Embora baseado em reduzido número de amostras, um levantamento de raças do NCS nos municípios de Chapadão do Sul (MS) e Chapadão do Céu (GO) revelou a prevalência das raças 4 e 6 em Mato Grosso do Sul e da raça 10 em Goiás (Asmus, 2002). Além dessas, já foram detectadas as raças 3, 5, 9 e 14 na região, porém em proporções não definidas (Tecnologias..., 2008).

Após a detecção na região em 1992, o NCS tem sido manejado por meio de rotação de culturas com espécies não hospedeiras, principalmente milho e algodoeiro, e utilização de cultivares de soja resistentes, embora poucas destas apresentem resistência a todas as raças que ocorrem na região. O ressurgimento de áreas com altas densidades populacionais do nematoide e severos danos à soja, independente da utilização de cultivares resistentes, conduziram à hipótese de que esteja ocorrendo mudança nas raças do nematoide na região. Assim, realizou-se um levantamento com o objetivo de atualizar o conhecimento a respeito das raças do NCS que ocorrem no Nordeste de Mato Grosso do Sul.

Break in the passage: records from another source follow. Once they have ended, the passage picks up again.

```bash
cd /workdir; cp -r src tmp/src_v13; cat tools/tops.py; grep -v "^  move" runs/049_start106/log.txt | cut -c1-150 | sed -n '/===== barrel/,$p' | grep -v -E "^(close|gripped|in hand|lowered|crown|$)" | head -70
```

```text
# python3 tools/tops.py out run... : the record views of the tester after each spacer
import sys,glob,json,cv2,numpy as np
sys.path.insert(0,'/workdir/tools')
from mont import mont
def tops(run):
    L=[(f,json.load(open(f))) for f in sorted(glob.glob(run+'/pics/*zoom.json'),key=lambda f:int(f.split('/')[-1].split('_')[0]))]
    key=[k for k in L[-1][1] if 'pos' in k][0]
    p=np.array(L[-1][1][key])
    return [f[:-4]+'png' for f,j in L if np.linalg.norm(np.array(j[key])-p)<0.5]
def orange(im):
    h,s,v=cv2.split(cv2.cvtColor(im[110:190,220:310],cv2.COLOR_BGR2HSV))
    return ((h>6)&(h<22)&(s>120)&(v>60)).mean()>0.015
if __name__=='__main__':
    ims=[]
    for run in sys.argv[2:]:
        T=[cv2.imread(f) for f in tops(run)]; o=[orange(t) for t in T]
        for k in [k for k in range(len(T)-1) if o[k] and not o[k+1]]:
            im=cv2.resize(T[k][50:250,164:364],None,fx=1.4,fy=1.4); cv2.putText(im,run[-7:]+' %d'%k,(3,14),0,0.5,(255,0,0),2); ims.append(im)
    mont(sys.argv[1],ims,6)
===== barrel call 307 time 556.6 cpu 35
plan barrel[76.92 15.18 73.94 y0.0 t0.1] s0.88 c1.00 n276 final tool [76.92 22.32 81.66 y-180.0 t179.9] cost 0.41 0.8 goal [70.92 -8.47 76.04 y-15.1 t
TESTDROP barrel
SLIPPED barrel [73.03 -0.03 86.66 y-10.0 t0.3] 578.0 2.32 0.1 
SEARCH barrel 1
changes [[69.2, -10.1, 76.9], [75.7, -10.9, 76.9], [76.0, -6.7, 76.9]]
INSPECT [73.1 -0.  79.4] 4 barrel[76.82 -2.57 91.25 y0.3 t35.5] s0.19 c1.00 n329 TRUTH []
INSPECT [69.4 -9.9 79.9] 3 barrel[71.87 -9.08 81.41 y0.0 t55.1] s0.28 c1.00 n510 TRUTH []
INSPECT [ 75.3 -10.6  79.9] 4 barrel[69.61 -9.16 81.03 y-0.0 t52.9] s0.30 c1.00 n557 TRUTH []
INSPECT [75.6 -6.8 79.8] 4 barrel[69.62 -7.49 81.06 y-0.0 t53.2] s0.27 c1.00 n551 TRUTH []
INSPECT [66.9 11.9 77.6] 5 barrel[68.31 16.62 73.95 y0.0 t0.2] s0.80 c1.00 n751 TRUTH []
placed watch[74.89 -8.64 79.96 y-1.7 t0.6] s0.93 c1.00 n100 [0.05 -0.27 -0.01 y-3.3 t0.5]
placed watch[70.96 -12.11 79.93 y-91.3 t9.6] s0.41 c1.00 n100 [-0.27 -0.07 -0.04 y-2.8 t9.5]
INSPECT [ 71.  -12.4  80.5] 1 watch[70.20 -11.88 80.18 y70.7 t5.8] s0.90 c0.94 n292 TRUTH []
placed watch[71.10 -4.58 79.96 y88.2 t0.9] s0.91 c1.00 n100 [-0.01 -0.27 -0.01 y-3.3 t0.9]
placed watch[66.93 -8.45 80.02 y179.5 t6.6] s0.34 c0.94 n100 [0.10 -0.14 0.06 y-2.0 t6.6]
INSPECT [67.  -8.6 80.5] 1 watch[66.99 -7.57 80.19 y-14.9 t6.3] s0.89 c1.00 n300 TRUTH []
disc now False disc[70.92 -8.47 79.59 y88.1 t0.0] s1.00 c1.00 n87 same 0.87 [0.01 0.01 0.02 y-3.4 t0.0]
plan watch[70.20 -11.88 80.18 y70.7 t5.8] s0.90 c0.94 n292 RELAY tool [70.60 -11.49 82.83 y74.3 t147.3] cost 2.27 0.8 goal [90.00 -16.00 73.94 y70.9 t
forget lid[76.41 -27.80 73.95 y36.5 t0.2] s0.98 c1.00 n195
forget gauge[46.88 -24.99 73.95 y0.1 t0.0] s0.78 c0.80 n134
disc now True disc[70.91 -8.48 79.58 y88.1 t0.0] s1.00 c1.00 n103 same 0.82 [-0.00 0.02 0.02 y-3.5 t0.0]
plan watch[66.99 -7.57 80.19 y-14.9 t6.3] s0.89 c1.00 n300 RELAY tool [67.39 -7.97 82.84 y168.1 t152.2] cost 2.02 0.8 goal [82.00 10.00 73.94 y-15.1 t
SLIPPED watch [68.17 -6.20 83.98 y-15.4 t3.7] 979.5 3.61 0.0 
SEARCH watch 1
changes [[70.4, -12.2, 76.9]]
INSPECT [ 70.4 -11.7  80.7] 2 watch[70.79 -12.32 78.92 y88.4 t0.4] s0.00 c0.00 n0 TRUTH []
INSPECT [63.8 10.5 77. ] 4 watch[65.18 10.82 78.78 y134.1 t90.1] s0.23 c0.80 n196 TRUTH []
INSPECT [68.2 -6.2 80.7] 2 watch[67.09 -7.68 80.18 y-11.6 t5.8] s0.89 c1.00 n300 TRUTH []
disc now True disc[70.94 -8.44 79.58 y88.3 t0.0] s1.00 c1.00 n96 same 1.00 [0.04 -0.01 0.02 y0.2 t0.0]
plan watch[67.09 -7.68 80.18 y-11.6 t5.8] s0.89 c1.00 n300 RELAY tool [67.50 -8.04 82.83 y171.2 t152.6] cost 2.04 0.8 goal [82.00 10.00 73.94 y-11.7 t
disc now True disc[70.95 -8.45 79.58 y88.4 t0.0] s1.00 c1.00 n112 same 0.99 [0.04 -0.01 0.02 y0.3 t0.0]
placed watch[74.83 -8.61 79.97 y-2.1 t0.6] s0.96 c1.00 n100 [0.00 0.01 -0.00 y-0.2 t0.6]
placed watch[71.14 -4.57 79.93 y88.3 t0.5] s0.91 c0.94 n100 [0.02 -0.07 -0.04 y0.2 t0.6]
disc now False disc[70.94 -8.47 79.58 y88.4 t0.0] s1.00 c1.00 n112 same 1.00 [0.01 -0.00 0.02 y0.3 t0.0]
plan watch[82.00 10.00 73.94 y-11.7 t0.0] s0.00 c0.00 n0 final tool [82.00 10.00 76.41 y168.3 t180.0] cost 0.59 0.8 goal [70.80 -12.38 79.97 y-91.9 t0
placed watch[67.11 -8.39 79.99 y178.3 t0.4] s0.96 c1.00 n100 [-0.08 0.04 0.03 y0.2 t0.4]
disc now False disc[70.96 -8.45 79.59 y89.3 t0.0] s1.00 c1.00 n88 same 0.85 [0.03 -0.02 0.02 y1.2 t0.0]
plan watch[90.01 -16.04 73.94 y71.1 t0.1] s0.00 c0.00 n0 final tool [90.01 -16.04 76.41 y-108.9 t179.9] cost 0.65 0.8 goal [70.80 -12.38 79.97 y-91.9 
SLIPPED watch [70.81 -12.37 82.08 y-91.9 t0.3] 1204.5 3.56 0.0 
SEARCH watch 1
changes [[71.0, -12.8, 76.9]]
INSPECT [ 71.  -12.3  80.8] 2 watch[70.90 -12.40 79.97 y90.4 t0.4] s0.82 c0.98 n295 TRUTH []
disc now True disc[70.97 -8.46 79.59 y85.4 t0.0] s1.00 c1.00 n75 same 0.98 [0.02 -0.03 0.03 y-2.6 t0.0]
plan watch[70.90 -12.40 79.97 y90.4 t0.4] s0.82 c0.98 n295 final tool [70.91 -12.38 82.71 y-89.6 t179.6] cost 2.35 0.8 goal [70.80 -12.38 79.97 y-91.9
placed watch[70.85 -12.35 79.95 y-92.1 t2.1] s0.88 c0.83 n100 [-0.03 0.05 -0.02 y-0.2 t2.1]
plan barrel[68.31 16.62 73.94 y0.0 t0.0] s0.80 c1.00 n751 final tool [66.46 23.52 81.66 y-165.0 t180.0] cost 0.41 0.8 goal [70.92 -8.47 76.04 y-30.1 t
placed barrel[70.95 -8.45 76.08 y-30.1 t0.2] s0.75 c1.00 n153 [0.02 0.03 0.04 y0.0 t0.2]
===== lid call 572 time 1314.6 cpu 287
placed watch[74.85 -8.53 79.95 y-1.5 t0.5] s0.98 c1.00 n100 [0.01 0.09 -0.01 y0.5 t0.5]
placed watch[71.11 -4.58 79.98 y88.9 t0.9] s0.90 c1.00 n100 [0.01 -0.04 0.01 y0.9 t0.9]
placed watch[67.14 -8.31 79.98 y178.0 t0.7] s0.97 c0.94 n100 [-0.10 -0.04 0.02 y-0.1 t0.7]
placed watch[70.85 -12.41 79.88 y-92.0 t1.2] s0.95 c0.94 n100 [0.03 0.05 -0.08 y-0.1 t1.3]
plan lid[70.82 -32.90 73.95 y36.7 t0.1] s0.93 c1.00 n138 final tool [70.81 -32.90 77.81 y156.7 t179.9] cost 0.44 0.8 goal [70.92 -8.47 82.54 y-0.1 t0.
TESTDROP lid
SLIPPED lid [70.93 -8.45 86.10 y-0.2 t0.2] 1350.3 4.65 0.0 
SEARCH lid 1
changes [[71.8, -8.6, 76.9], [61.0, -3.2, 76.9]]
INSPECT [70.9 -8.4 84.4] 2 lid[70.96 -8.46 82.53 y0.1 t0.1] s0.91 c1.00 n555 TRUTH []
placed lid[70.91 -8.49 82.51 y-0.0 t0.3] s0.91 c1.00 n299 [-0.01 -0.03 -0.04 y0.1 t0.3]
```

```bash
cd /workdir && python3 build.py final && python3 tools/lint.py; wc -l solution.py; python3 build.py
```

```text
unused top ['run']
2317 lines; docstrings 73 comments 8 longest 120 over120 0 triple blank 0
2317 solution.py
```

Durante os anos agrícolas de 2006/2007 e 2007/2008 realizou-se um levantamento das raças do NCS que ocorreram nos municípios de Água Clara, Chapadão do Sul e Costa Rica. Em cada uma das safras agrícolas mencionadas, durante os meses de fevereiro e março, foram visitadas lavouras com presença do NCS e coletadas amostras compostas de solo, totalizando 22 áreas amostradas. Cada amostra, com aproximadamente 500 g de solo, composta de 10 a 15 subamostras, foi obtida com trado manual, na profundidade de 0 a 20 cm, homogeneizada, colocada em saco plástico, etiquetada e acondicionada em caixa térmica para ser transportada até o Laboratório de Nematologia da Embrapa Agropecuária Oeste (Dourados, MS). O local de cada amostragem foi geo-referenciado com GPS de navegação.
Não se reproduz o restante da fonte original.